The court pressed the defendant’s counsel as to whether she was attacking the actions of either the housing authority’s counsel or the court regarding the stipulated judgment.
“The Court: You are attacking a man’s right to make a living, by such an allegation, or a woman’s right to make a living here. Now, I don’t mind you doing that, because that is what this court is all about, but I don’t want that done frivolously, and if you intend to make that kind of claim you had better be prepared to prove it, and today is your day in court, then I—You know. There are two things you have claimed here. You claimed that the court did not properly canvass this lady so that it would satisfy that what she did was what she wanted to do. And secondly, you are claiming that an officer of this court, the housing specialist, and an officer, an attorney, that Ms license to practice in this state, both were either oppressive or unethical in the manner in which they conducted their discussion. Now, that’s what you in essence have said by the motion you have put before the court today.
“Defense Counsel: The defendants perceived that they had no choice.
“The Court: Counsel, you are now representing them. You filed this motion. You put the language into what you thought it meant, and I’m interpreting it the way I am, is that not what you are saying? You raise orally a due process claim which says that this lady didn’t have a meaningful hear*766 ing, and it was not meaningful because of the oppression of the housing specialist, the attorney for the plaintiff, and the insufficient activity on the part of the court. Those are serious allegations, Ma’am. I expect that you are going to prove each one of them, or at least one sufficient to open this judgment.”
The exchange continued:
“Defense Counsel: I do not believe that she entered into this knowingly, knowing what her rights were.

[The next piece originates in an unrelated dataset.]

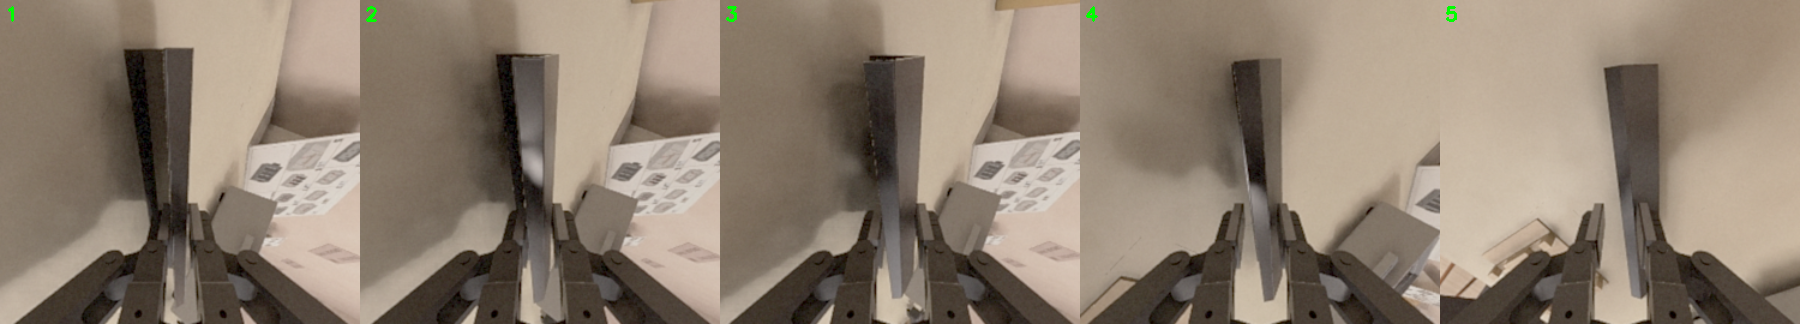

“The Court: I can’t make that determination without a transcript of the proceedings, without her responses to the questions that the court asked. Ordinarily the court makes it a practice to inquire of the party that if they have any questions after all is explained, do you have any questions about this agreement, and if it gets no answer, then it has to assume that the party has no questions. I don’t know of any other reason why it shouldn’t assume that, unless there is something on the record that so indicates it, and if the court neglected to pursue that, then maybe you do have a point. The other thing is that I definitely make it a practice, and I don’t know whether I did it in this case, and that is why I need a transcript, to explain the significance of the agreement in terms of when they have to get out, and what options they have to move for a reopening, or a further stay of execution. I usually go through that very carefully. Maybe I was neglectful of doing that in this case. I can’t recall this case at all. All that I can recall is what my practice is, and in that instance, I cannot make a decision on this case without any information concerning that. With regard to this other matter, she was advised that she should not seek the advice of counsel. That is different from saying she didn’t need an attorney. Now, that requires, I think, some testimony.”